After listening to President Donald Trump’s address to the joint session of the U.S. Congress last month, I went to bed with a headache and woke from a nightmare.
In the dream, I was in a black sedan with several men. They climbed out, crossed a square, and entered a colonial-style government building. Soon they emerged carrying a large mahogany coffin with gold handles. I bolted from the car but one of the men raced after me and grabbed my arm. When I tried to scream, only a hoarse screech came out of my mouth.
It both amused me and disgusted me that my mind could be so literal, warning me that Mr.
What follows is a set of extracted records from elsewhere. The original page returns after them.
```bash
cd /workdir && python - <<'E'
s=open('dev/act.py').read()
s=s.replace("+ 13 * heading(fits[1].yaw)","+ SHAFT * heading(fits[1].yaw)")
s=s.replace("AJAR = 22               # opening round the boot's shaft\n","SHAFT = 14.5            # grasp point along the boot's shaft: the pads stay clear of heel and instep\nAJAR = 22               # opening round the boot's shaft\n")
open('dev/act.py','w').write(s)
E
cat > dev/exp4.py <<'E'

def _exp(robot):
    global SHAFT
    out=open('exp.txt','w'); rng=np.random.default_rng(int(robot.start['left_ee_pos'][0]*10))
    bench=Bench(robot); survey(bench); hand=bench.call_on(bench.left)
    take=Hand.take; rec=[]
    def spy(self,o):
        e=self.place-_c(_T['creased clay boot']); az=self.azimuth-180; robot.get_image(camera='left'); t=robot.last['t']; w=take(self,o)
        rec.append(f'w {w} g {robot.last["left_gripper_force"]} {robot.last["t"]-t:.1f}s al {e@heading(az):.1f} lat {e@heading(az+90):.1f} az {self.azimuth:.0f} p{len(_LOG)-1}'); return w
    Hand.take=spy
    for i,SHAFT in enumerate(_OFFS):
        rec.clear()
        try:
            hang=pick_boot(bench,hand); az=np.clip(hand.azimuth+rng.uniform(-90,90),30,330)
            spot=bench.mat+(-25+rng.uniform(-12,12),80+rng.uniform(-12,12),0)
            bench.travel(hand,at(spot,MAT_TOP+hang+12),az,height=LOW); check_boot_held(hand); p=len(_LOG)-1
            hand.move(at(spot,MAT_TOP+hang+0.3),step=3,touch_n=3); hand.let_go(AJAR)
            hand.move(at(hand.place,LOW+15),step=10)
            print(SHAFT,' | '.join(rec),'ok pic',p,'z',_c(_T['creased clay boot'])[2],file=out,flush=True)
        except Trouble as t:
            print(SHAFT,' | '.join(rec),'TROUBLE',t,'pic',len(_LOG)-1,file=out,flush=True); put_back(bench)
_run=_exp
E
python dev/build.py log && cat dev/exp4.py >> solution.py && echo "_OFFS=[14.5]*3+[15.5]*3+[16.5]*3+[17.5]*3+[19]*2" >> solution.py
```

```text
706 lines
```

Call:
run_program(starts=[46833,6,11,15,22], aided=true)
Trump, with his tariff war and his fantasy of making Canada the 51st state, is seeking to bury Canada.
I spent the morning replaying the dream in my mind, and thinking over what it would mean if Canada were to be annexed. While the idea that they might lose their country is new to most Canadians, it’s something I know a little bit about. My husband lost his country when he was forced into exile by the military coup in Chile in 1973. I once wrote a poem about it, and the idea of country:
I always thought a country was the way the trees unleave in your head or the snow falls on your childhood, thought it part of the landscape you become. The stories that sink roots into history and repeat themselves like litanies: the family, bone-ladder you descended from somewhere
But you tell me a country is really a door. They can close it.
My family bone-ladder includes my Irish ancestors who fled the potato famine in Ireland in 1847 and made their way to Canada. The rural Guthrie Road outside Smith Falls, Ont., where my grandparents built a farm and brought up a family of 11 children, is named after them.
My country is a vast landscape whose imprint I carry. I’ve climbed onto icebergs in Newfoundland’s Trinity Bay to drink the 10,000-year-old water; I’ve gone whale watching off St. John’s, which has provided safe harbour for fishing vessels since 1527; I’ve drunk in pubs with affable Newfoundlanders who speech still retains a touch of their Irish ancestors’ lilt.
On the west coast, I’ve sailed to Haida Gwaii and walked among the Haida’s majestic totem poles; I’ve climbed through B.C.’s Great Bear Rainforest to encounter the white spirit bear and watched a black grizzly expertly fishing – when our eyes locked, it was not human-to-animal, but creature-to-creature.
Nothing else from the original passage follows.